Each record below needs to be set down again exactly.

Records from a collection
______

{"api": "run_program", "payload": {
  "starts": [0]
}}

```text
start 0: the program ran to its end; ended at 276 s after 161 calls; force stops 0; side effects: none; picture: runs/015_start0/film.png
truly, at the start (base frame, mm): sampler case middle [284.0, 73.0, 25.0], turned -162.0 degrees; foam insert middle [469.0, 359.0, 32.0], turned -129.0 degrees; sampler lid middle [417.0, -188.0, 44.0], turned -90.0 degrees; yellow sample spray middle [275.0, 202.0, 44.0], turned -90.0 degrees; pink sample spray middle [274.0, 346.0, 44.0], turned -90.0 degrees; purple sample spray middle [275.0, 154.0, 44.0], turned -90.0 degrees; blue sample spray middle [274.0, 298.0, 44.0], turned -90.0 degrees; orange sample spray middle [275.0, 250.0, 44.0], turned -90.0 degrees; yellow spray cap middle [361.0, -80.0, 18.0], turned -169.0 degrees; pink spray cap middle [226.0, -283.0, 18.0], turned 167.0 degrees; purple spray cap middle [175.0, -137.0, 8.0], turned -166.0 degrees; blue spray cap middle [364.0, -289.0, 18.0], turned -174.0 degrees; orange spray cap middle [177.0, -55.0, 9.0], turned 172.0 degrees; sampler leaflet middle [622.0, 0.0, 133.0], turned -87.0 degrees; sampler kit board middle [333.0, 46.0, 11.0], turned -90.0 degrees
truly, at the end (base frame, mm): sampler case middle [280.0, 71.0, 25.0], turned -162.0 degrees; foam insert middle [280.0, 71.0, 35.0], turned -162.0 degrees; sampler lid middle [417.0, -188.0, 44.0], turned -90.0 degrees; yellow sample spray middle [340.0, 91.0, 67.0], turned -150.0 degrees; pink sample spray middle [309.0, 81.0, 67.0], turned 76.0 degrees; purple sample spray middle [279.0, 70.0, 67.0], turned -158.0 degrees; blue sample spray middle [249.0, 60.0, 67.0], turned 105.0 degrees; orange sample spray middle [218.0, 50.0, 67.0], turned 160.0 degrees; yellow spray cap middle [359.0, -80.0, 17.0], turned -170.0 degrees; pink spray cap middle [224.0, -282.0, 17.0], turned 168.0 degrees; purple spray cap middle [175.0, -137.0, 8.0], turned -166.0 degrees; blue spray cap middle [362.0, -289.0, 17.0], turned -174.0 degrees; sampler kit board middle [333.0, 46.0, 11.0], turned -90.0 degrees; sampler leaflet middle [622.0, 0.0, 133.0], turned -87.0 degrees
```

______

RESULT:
{"api": "run_program", "payload": {
  "starts": [0]
}}

```text
start 0: the program ran to its end; ended at 276 s after 161 calls; force stops 0; side effects: none; picture: runs/015_start0/film.png
truly, at the start (base frame, mm): sampler case middle [284.0, 73.0, 25.0], turned -162.0 degrees; foam insert middle [469.0, 359.0, 32.0], turned -129.0 degrees; sampler lid middle [417.0, -188.0, 44.0], turned -90.0 degrees; yellow sample spray middle [275.0, 202.0, 44.0], turned -90.0 degrees; pink sample spray middle [274.0, 346.0, 44.0], turned -90.0 degrees; purple sample spray middle [275.0, 154.0, 44.0], turned -90.0 degrees; blue sample spray middle [274.0, 298.0, 44.0], turned -90.0 degrees; orange sample spray middle [275.0, 250.0, 44.0], turned -90.0 degrees; yellow spray cap middle [361.0, -80.0, 18.0], turned -169.0 degrees; pink spray cap middle [226.0, -283.0, 18.0], turned 167.0 degrees; purple spray cap middle [175.0, -137.0, 8.0], turned -166.0 degrees; blue spray cap middle [364.0, -289.0, 18.0], turned -174.0 degrees; orange spray cap middle [177.0, -55.0, 9.0], turned 172.0 degrees; sampler leaflet middle [622.0, 0.0, 133.0], turned -87.0 degrees; sampler kit board middle [333.0, 46.0, 11.0], turned -90.0 degrees
truly, at the end (base frame, mm): sampler case middle [280.0, 71.0, 25.0], turned -162.0 degrees; foam insert middle [280.0, 71.0, 35.0], turned -162.0 degrees; sampler lid middle [417.0, -188.0, 44.0], turned -90.0 degrees; yellow sample spray middle [340.0, 91.0, 67.0], turned -150.0 degrees; pink sample spray middle [309.0, 81.0, 67.0], turned 76.0 degrees; purple sample spray middle [279.0, 70.0, 67.0], turned -158.0 degrees; blue sample spray middle [249.0, 60.0, 67.0], turned 105.0 degrees; orange sample spray middle [218.0, 50.0, 67.0], turned 160.0 degrees; yellow spray cap middle [359.0, -80.0, 17.0], turned -170.0 degrees; pink spray cap middle [224.0, -282.0, 17.0], turned 168.0 degrees; purple spray cap middle [175.0, -137.0, 8.0], turned -166.0 degrees; blue spray cap middle [362.0, -289.0, 17.0], turned -174.0 degrees; sampler kit board middle [333.0, 46.0, 11.0], turned -90.0 degrees; sampler leaflet middle [622.0, 0.0, 133.0], turned -87.0 degrees
```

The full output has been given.